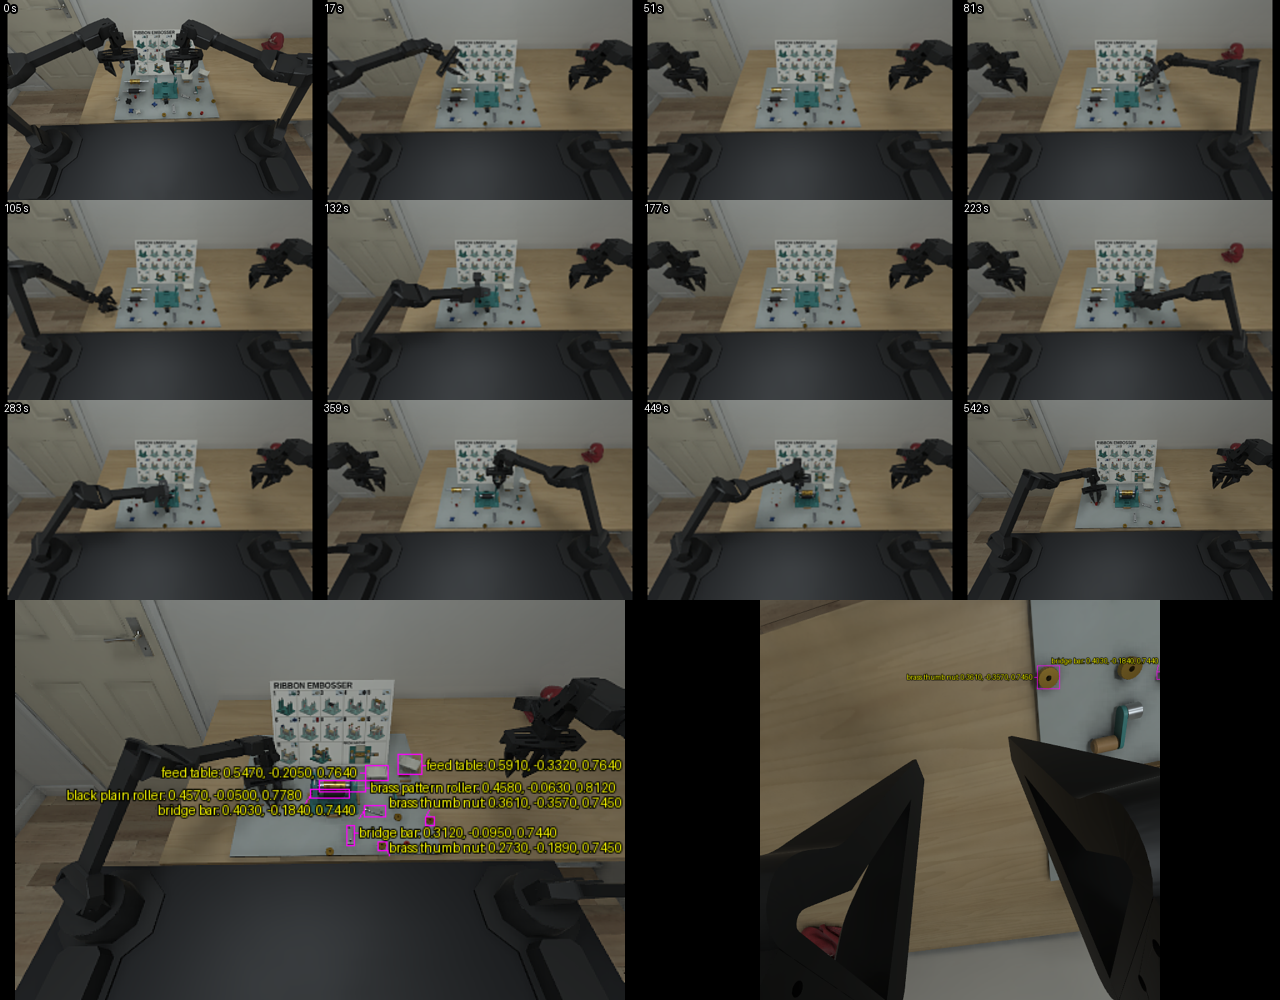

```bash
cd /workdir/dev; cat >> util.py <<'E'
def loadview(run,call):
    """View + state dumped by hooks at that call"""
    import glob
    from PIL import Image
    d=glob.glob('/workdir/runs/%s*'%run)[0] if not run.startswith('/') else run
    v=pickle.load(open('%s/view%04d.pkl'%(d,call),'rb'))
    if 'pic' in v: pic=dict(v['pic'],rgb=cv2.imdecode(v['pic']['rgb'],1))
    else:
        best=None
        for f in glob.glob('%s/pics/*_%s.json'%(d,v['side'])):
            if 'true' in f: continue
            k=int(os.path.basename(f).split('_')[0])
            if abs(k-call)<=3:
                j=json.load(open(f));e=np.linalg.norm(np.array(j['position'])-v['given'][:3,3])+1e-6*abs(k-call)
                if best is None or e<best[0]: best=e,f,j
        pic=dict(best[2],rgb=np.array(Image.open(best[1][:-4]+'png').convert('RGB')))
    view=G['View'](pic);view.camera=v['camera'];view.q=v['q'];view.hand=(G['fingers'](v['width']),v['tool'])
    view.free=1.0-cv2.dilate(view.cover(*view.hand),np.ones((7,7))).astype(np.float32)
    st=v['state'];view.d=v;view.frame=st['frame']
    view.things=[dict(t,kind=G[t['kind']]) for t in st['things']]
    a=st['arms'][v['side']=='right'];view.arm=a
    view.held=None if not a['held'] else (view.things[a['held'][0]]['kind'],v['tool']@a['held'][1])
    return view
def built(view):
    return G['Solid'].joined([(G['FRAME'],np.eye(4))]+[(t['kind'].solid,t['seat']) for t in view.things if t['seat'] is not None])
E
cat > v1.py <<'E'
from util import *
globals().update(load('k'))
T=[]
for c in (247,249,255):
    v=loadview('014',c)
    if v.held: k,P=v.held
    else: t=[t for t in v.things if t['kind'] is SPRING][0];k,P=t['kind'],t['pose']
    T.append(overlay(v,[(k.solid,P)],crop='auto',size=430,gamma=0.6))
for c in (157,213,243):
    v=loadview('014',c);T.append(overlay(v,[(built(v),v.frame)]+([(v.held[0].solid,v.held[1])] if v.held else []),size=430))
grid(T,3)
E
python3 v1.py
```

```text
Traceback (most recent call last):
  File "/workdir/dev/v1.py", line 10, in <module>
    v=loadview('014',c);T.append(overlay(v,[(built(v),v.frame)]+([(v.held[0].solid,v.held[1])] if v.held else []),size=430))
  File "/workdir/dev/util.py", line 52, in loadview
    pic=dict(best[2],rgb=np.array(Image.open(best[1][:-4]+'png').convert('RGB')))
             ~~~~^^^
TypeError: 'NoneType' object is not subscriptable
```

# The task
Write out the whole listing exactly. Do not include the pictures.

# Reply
```bash
cd /workdir/dev; cat >> util.py <<'E'
def loadview(run,call):
    """View + state dumped by hooks at that call"""
    import glob
    from PIL import Image
    d=glob.glob('/workdir/runs/%s*'%run)[0] if not run.startswith('/') else run
    v=pickle.load(open('%s/view%04d.pkl'%(d,call),'rb'))
    if 'pic' in v: pic=dict(v['pic'],rgb=cv2.imdecode(v['pic']['rgb'],1))
    else:
        best=None
        for f in glob.glob('%s/pics/*_%s.json'%(d,v['side'])):
            if 'true' in f: continue
            k=int(os.path.basename(f).split('_')[0])
            if abs(k-call)<=3:
                j=json.load(open(f));e=np.linalg.norm(np.array(j['position'])-v['given'][:3,3])+1e-6*abs(k-call)
                if best is None or e<best[0]: best=e,f,j
        pic=dict(best[2],rgb=np.array(Image.open(best[1][:-4]+'png').convert('RGB')))
    view=G['View'](pic);view.camera=v['camera'];view.q=v['q'];view.hand=(G['fingers'](v['width']),v['tool'])
    view.free=1.0-cv2.dilate(view.cover(*view.hand),np.ones((7,7))).astype(np.float32)
    st=v['state'];view.d=v;view.frame=st['frame']
    view.things=[dict(t,kind=G[t['kind']]) for t in st['things']]
    a=st['arms'][v['side']=='right'];view.arm=a
    view.held=None if not a['held'] else (view.things[a['held'][0]]['kind'],v['tool']@a['held'][1])
    return view
def built(view):
    return G['Solid'].joined([(G['FRAME'],np.eye(4))]+[(t['kind'].solid,t['seat']) for t in view.things if t['seat'] is not None])
E
cat > v1.py <<'E'
from util import *
globals().update(load('k'))
T=[]
for c in (247,249,255):
    v=loadview('014',c)
    if v.held: k,P=v.held
    else: t=[t for t in v.things if t['kind'] is SPRING][0];k,P=t['kind'],t['pose']
    T.append(overlay(v,[(k.solid,P)],crop='auto',size=430,gamma=0.6))
for c in (157,213,243):
    v=loadview('014',c);T.append(overlay(v,[(built(v),v.frame)]+([(v.held[0].solid,v.held[1])] if v.held else []),size=430))
grid(T,3)
E
python3 v1.py
```

```text
Traceback (most recent call last):
  File "/workdir/dev/v1.py", line 10, in <module>
    v=loadview('014',c);T.append(overlay(v,[(built(v),v.frame)]+([(v.held[0].solid,v.held[1])] if v.held else []),size=430))
  File "/workdir/dev/util.py", line 52, in loadview
    pic=dict(best[2],rgb=np.array(Image.open(best[1][:-4]+'png').convert('RGB')))
             ~~~~^^^
TypeError: 'NoneType' object is not subscriptable
```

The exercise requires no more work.